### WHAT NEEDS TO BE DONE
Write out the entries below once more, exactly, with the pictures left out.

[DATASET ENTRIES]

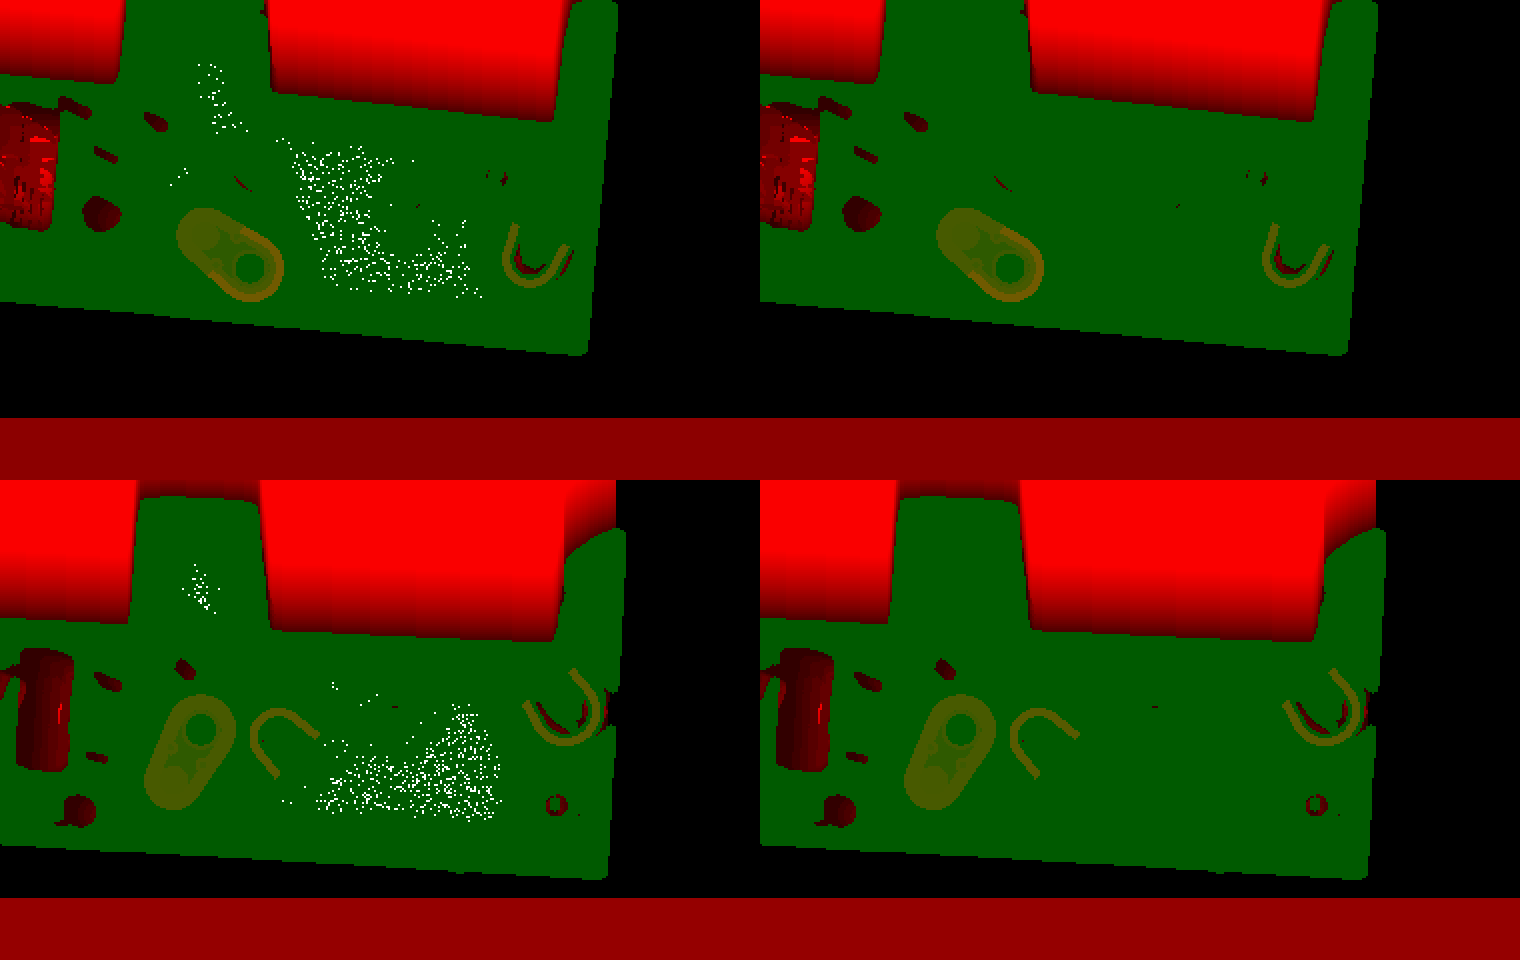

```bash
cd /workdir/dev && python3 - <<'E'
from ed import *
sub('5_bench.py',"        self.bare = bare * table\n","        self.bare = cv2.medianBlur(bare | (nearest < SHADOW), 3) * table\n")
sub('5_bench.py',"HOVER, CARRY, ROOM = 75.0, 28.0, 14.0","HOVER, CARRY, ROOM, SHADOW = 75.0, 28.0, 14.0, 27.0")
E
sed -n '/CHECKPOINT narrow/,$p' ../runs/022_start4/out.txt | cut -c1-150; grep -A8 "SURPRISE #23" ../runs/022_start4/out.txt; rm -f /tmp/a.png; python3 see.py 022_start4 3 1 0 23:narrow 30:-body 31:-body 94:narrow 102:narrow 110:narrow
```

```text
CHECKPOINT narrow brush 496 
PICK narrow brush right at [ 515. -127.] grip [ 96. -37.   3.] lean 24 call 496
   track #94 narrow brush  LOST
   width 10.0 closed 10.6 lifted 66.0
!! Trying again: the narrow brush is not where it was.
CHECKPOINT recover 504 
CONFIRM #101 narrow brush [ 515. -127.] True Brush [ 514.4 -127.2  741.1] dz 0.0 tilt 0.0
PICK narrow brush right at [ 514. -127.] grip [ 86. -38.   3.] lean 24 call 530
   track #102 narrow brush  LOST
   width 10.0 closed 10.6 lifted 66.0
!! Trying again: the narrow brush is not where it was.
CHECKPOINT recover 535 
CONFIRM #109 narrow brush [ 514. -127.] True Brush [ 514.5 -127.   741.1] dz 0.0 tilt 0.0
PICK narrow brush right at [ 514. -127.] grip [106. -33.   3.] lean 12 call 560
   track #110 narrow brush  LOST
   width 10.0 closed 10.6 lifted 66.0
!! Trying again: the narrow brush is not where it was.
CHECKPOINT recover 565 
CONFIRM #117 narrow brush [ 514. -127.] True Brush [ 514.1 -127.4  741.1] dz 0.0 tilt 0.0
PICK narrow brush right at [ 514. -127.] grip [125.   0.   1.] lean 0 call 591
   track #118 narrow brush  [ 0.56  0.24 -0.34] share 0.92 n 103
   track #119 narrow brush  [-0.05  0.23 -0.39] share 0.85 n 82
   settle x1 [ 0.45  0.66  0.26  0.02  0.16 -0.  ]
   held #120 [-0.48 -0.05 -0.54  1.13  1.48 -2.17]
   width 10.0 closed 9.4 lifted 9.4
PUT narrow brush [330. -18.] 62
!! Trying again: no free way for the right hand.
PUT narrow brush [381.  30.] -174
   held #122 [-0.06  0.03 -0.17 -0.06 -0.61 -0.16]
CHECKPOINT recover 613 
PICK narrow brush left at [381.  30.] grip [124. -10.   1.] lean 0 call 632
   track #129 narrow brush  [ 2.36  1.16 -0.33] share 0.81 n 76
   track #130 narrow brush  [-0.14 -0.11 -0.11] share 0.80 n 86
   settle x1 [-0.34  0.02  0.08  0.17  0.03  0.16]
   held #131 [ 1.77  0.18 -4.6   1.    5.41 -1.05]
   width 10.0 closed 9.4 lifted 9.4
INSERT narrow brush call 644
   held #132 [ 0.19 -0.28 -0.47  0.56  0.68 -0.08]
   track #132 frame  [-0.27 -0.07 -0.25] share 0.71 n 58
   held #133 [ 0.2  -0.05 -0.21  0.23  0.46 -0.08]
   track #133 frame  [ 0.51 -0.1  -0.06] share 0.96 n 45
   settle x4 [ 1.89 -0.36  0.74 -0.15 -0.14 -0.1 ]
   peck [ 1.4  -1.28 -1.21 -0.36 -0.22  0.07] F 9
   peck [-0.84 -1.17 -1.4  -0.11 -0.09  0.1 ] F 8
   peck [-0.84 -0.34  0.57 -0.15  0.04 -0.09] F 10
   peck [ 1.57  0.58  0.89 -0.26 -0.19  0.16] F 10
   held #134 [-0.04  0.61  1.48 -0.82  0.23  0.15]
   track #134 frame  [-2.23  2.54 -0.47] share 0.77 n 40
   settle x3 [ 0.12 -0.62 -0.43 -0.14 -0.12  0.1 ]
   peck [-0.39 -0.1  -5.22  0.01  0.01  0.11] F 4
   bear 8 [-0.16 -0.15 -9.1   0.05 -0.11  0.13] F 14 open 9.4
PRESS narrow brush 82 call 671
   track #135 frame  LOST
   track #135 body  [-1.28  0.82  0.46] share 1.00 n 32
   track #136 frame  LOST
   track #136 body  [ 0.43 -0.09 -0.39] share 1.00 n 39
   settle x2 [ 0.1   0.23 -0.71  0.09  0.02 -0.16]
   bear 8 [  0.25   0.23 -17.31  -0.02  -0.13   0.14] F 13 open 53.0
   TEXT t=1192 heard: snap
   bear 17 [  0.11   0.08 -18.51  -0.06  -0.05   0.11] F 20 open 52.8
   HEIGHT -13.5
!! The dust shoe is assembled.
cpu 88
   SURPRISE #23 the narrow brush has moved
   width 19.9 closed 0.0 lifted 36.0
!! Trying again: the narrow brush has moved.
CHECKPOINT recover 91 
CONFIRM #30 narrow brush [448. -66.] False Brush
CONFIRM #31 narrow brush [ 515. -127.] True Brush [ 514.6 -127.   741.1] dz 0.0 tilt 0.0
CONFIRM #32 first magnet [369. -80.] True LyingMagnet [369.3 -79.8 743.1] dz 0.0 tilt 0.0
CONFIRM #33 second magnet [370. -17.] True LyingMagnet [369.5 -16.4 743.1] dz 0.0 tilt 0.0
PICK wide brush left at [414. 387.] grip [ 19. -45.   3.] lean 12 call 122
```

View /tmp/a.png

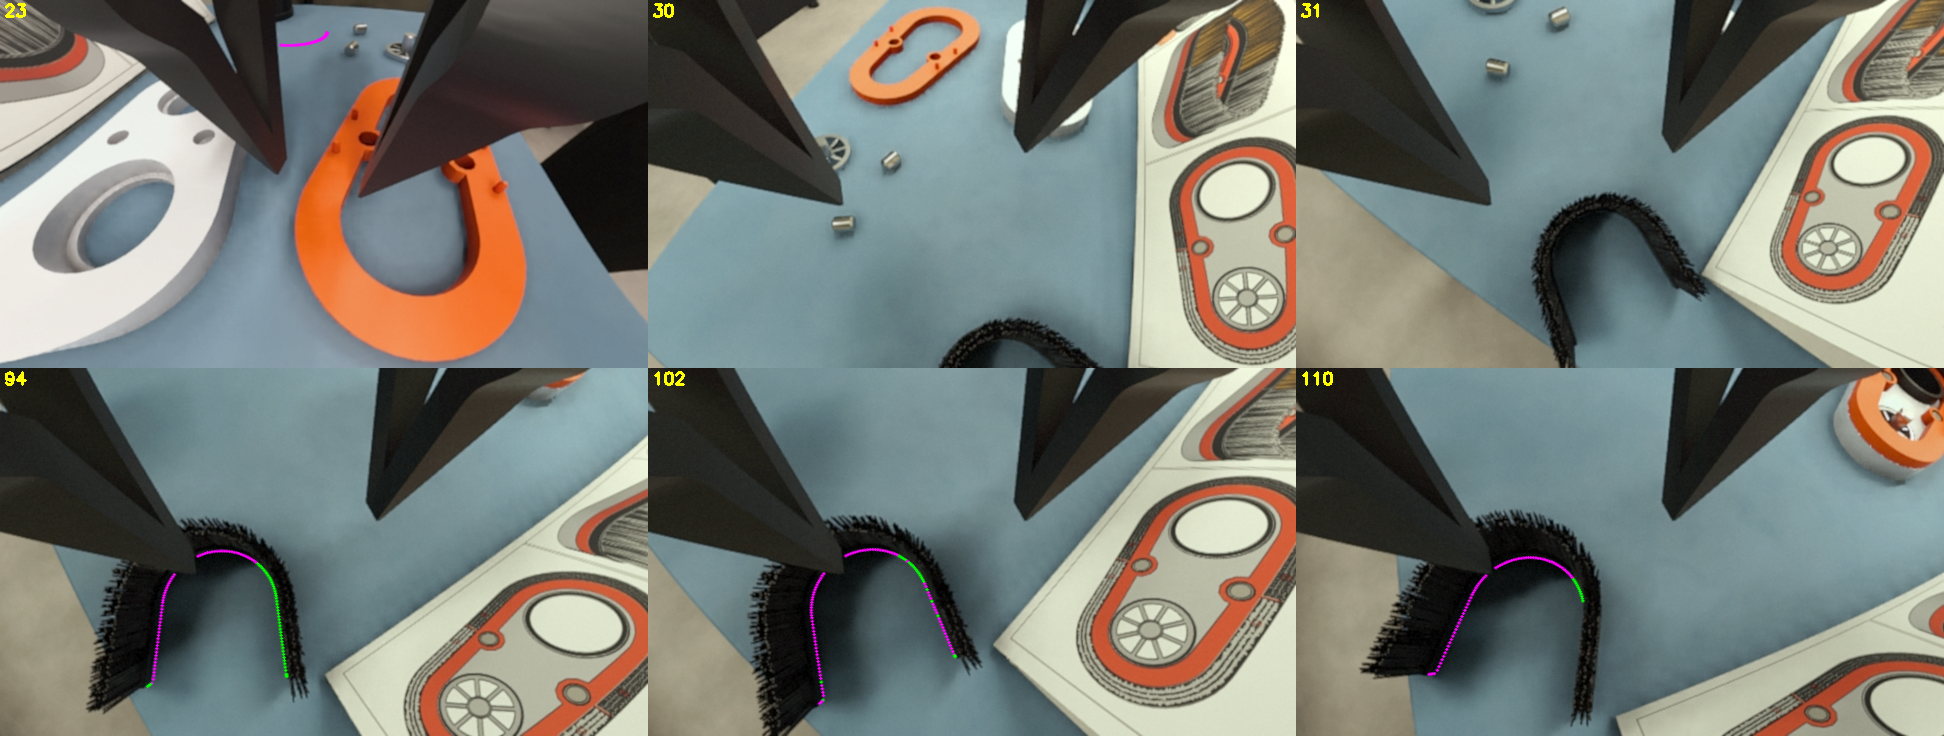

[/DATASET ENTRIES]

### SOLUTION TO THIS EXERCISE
```bash
cd /workdir/dev && python3 - <<'E'
from ed import *
sub('5_bench.py',"        self.bare = bare * table\n","        self.bare = cv2.medianBlur(bare | (nearest < SHADOW), 3) * table\n")
sub('5_bench.py',"HOVER, CARRY, ROOM = 75.0, 28.0, 14.0","HOVER, CARRY, ROOM, SHADOW = 75.0, 28.0, 14.0, 27.0")
E
sed -n '/CHECKPOINT narrow/,$p' ../runs/022_start4/out.txt | cut -c1-150; grep -A8 "SURPRISE #23" ../runs/022_start4/out.txt; rm -f /tmp/a.png; python3 see.py 022_start4 3 1 0 23:narrow 30:-body 31:-body 94:narrow 102:narrow 110:narrow
```

```text
CHECKPOINT narrow brush 496 
PICK narrow brush right at [ 515. -127.] grip [ 96. -37.   3.] lean 24 call 496
   track #94 narrow brush  LOST
   width 10.0 closed 10.6 lifted 66.0
!! Trying again: the narrow brush is not where it was.
CHECKPOINT recover 504 
CONFIRM #101 narrow brush [ 515. -127.] True Brush [ 514.4 -127.2  741.1] dz 0.0 tilt 0.0
PICK narrow brush right at [ 514. -127.] grip [ 86. -38.   3.] lean 24 call 530
   track #102 narrow brush  LOST
   width 10.0 closed 10.6 lifted 66.0
!! Trying again: the narrow brush is not where it was.
CHECKPOINT recover 535 
CONFIRM #109 narrow brush [ 514. -127.] True Brush [ 514.5 -127.   741.1] dz 0.0 tilt 0.0
PICK narrow brush right at [ 514. -127.] grip [106. -33.   3.] lean 12 call 560
   track #110 narrow brush  LOST
   width 10.0 closed 10.6 lifted 66.0
!! Trying again: the narrow brush is not where it was.
CHECKPOINT recover 565 
CONFIRM #117 narrow brush [ 514. -127.] True Brush [ 514.1 -127.4  741.1] dz 0.0 tilt 0.0
PICK narrow brush right at [ 514. -127.] grip [125.   0.   1.] lean 0 call 591
   track #118 narrow brush  [ 0.56  0.24 -0.34] share 0.92 n 103
   track #119 narrow brush  [-0.05  0.23 -0.39] share 0.85 n 82
   settle x1 [ 0.45  0.66  0.26  0.02  0.16 -0.  ]
   held #120 [-0.48 -0.05 -0.54  1.13  1.48 -2.17]
   width 10.0 closed 9.4 lifted 9.4
PUT narrow brush [330. -18.] 62
!! Trying again: no free way for the right hand.
PUT narrow brush [381.  30.] -174
   held #122 [-0.06  0.03 -0.17 -0.06 -0.61 -0.16]
CHECKPOINT recover 613 
PICK narrow brush left at [381.  30.] grip [124. -10.   1.] lean 0 call 632
   track #129 narrow brush  [ 2.36  1.16 -0.33] share 0.81 n 76
   track #130 narrow brush  [-0.14 -0.11 -0.11] share 0.80 n 86
   settle x1 [-0.34  0.02  0.08  0.17  0.03  0.16]
   held #131 [ 1.77  0.18 -4.6   1.    5.41 -1.05]
   width 10.0 closed 9.4 lifted 9.4
INSERT narrow brush call 644
   held #132 [ 0.19 -0.28 -0.47  0.56  0.68 -0.08]
   track #132 frame  [-0.27 -0.07 -0.25] share 0.71 n 58
   held #133 [ 0.2  -0.05 -0.21  0.23  0.46 -0.08]
   track #133 frame  [ 0.51 -0.1  -0.06] share 0.96 n 45
   settle x4 [ 1.89 -0.36  0.74 -0.15 -0.14 -0.1 ]
   peck [ 1.4  -1.28 -1.21 -0.36 -0.22  0.07] F 9
   peck [-0.84 -1.17 -1.4  -0.11 -0.09  0.1 ] F 8
   peck [-0.84 -0.34  0.57 -0.15  0.04 -0.09] F 10
   peck [ 1.57  0.58  0.89 -0.26 -0.19  0.16] F 10
   held #134 [-0.04  0.61  1.48 -0.82  0.23  0.15]
   track #134 frame  [-2.23  2.54 -0.47] share 0.77 n 40
   settle x3 [ 0.12 -0.62 -0.43 -0.14 -0.12  0.1 ]
   peck [-0.39 -0.1  -5.22  0.01  0.01  0.11] F 4
   bear 8 [-0.16 -0.15 -9.1   0.05 -0.11  0.13] F 14 open 9.4
PRESS narrow brush 82 call 671
   track #135 frame  LOST
   track #135 body  [-1.28  0.82  0.46] share 1.00 n 32
   track #136 frame  LOST
   track #136 body  [ 0.43 -0.09 -0.39] share 1.00 n 39
   settle x2 [ 0.1   0.23 -0.71  0.09  0.02 -0.16]
   bear 8 [  0.25   0.23 -17.31  -0.02  -0.13   0.14] F 13 open 53.0
   TEXT t=1192 heard: snap
   bear 17 [  0.11   0.08 -18.51  -0.06  -0.05   0.11] F 20 open 52.8
   HEIGHT -13.5
!! The dust shoe is assembled.
cpu 88
   SURPRISE #23 the narrow brush has moved
   width 19.9 closed 0.0 lifted 36.0
!! Trying again: the narrow brush has moved.
CHECKPOINT recover 91 
CONFIRM #30 narrow brush [448. -66.] False Brush
CONFIRM #31 narrow brush [ 515. -127.] True Brush [ 514.6 -127.   741.1] dz 0.0 tilt 0.0
CONFIRM #32 first magnet [369. -80.] True LyingMagnet [369.3 -79.8 743.1] dz 0.0 tilt 0.0
CONFIRM #33 second magnet [370. -17.] True LyingMagnet [369.5 -16.4 743.1] dz 0.0 tilt 0.0
PICK wide brush left at [414. 387.] grip [ 19. -45.   3.] lean 12 call 122
```

View /tmp/a.png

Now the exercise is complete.